In theory, you should never have this problem when visiting places that were built recently, because for several years Cambridge City Council has operated a set of cycle parking standards that required virtually all new developments to provide a specified amount of cycle parking.
These aren’t just guidelines – they have been officially adopted by the City Council and incorporated into the Local Plan. This means that the council can refuse planning applications which don’t provide enough cycle parking. There’s a summary of what developers have to provide in the box.
It’s difficult to judge just what these figures mean in practice (what is the area of a typical shop?). But in general, these standards add up to a lot of cycle parking, with far greater numbers of spaces than we’re used to in Cambridge.

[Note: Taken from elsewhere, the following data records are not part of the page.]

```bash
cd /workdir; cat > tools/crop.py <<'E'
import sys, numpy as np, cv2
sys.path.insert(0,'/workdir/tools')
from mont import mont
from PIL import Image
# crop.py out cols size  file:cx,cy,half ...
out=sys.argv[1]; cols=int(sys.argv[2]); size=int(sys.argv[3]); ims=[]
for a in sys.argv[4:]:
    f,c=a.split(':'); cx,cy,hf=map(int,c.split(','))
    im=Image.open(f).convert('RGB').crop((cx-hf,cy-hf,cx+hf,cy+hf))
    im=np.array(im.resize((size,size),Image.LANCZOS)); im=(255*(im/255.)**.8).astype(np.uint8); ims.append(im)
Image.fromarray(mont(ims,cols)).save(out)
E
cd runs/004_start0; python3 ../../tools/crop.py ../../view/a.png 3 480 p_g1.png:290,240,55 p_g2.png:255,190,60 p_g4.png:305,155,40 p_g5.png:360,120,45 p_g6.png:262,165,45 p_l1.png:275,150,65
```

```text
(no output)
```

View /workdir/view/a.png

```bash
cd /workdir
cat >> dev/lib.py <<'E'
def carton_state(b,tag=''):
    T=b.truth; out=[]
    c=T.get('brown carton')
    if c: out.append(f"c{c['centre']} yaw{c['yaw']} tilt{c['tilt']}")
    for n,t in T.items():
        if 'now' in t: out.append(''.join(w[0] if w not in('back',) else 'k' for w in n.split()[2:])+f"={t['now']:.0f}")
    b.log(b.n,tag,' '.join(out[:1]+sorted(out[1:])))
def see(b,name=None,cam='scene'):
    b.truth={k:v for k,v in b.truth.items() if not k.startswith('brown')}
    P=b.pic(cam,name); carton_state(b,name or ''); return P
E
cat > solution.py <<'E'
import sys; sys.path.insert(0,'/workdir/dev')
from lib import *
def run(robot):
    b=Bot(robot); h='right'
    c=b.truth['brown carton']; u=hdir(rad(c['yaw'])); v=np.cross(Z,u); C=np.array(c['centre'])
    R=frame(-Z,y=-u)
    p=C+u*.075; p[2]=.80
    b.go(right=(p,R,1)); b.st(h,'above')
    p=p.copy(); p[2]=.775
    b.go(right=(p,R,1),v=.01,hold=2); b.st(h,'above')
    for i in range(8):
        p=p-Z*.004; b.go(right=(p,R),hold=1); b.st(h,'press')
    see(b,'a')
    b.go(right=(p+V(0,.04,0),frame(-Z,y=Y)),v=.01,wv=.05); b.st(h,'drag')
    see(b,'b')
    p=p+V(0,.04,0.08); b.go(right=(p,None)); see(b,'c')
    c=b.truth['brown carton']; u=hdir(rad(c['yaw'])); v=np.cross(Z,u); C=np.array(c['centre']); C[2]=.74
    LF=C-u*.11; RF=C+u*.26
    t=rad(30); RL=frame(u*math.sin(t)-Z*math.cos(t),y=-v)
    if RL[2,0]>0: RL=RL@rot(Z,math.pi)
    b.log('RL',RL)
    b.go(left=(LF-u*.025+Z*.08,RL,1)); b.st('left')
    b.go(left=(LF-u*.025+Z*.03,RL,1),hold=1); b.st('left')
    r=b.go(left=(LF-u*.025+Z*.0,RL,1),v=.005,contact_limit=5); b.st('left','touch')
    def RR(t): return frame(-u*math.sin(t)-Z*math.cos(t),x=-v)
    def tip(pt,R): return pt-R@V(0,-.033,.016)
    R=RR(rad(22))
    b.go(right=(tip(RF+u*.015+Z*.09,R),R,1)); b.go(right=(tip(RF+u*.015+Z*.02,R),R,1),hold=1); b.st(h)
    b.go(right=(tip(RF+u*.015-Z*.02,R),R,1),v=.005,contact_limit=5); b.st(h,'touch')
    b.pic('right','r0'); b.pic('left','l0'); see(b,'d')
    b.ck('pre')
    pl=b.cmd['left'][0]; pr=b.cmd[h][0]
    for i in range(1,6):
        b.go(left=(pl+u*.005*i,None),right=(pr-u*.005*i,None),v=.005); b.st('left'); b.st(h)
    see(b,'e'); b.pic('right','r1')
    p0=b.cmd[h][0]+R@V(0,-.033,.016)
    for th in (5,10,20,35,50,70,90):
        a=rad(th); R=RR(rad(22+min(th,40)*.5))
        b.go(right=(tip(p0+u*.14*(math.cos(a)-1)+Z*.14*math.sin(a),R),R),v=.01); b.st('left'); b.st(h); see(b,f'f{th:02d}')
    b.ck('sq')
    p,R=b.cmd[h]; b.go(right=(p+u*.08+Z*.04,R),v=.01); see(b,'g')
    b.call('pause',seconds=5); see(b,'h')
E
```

However, the standards are only any good if the planning department remembers to enforce them. Which means we must continue to monitor planning applications, submitting objections where the standards appear to be being ignored or subverted.
Two problems – location and quality
The main problem with the council’s standards is that they don’t say anything about where the cycle parking should be positioned. Some developers therefore place some of the cycle stands near the entrance and then hide the remainder away in some obscure location.
At the proposed supermarket redevelopment on the Beehive Centre, only 48 of the 261 cycle spaces will be near the supermarket – the others will be scattered around the rest of the site, far from where most of the demand will be. The standards should be changed to prevent them being subverted so blatantly.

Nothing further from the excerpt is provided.